When I decided to not become a parent, I was instantly attacked for my decision. I was told that it was my duty as a woman to give birth, and it was inhumane of me to lack the desire for children. I began to doubt my worth as a woman. I was unfairly labeled as non-nurturing. And almost convinced that being childless would render me unable to sympathize or have compassion for others. After evaluating my character, I have rejected these false claims.
Things that qualify me as a nurturer:
- I care for others. I want everyone to win, prosper, and succeed. My heart’s desire is for everyone to be the best them possible. But I will not carry the problems, responsibilities, or life of another human. I feel each person is responsible for their own life choices and happiness. My Lorrieism is the Quicksand Approach. I suggest that individuals move through life at a steady pace. When you feel like your feet are slipping (caught in quicksand), fall backwards.Falling backwards will allow you to free yourself and fully recover. If you are standing and sinking, make slow steady moves backwards while raising your hands.
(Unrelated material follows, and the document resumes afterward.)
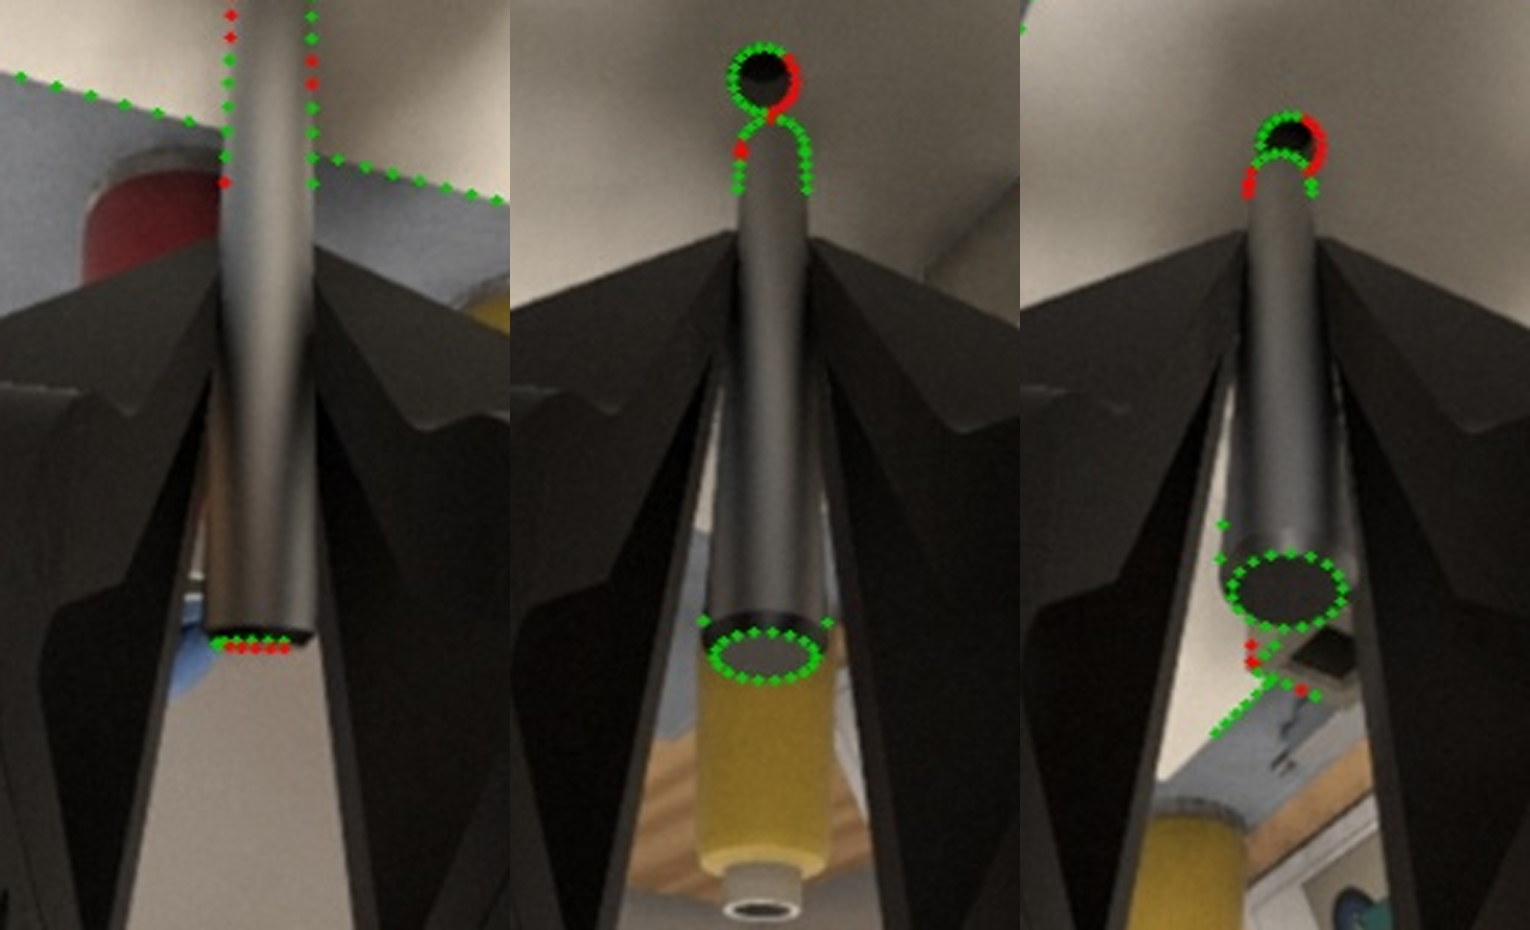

Do not struggle in one place because you will get stuck. And as a last resort float, breathe, and see your way to safety. If your hands are up, I will throw you a lifeline, give advice, and assist you out of situations.
- I am an encourager. Encouragement is powerful.It provokes others to commit, take a stance, and move towards a decision. I welcome the mission of encouraging others with words of affirmation, and kind deeds. Far too often we think of encouragers from a positive perspective; but encouragement also has a negative side. When encouraging, I do not partake in pity parties, self-blame, or enable failure. The tough lover in me will confront to the point of anger. But when a goal is achieved, I will be right there to celebrate.
- I am compassionate. I am no stranger to suffering. Honestly, I am more familiar with suffering and surviving than love. I recognize hidden pain, and long for broken people to become whole. But I am not drawn in by sob stories with no suggested solutions. I will not be emotionally lured in and drained by dead end situations. I am strong! And I will assist with looking beyond the failures of life towards overcoming. But if you simply want a listening ear, you must talk to someone else.
- I am a giver. Solicitors dream of me. I give from my heart, and it is a joy. Although I give, it is not merely because I was asked; it is because I recognize a need. I am not a bank, and my money does not grow on trees- I earn it. Being that I earn it, I also choose how to disperse it. I will not repeatedly supply the needs of others. And I do not support luxuries. Luxuries are extras, and if you cannot maintain the lifestyle desired financial adjustments and/or discipline is needed.
- I forgive. My heart has been broken, and I have been disappointed. Yet, I choose to live in forgiveness. I have learned that an unforgiving heart causes personal affliction and self- destruction. Although I forgive, I will end a toxic relationship. My Lorrieism is that forgiveness is detaching from a toxic relationship by attaching to freedom.
I have never cared for what others think of me, but I almost sipped the poison about not being a nurturer. Choosing not to parent did not disqualify as nurturer, it provided me other avenues of nurturing. I am a strong, surviving, loving woman who refuses to be labeled by people who do not understand my heart or identify with my character.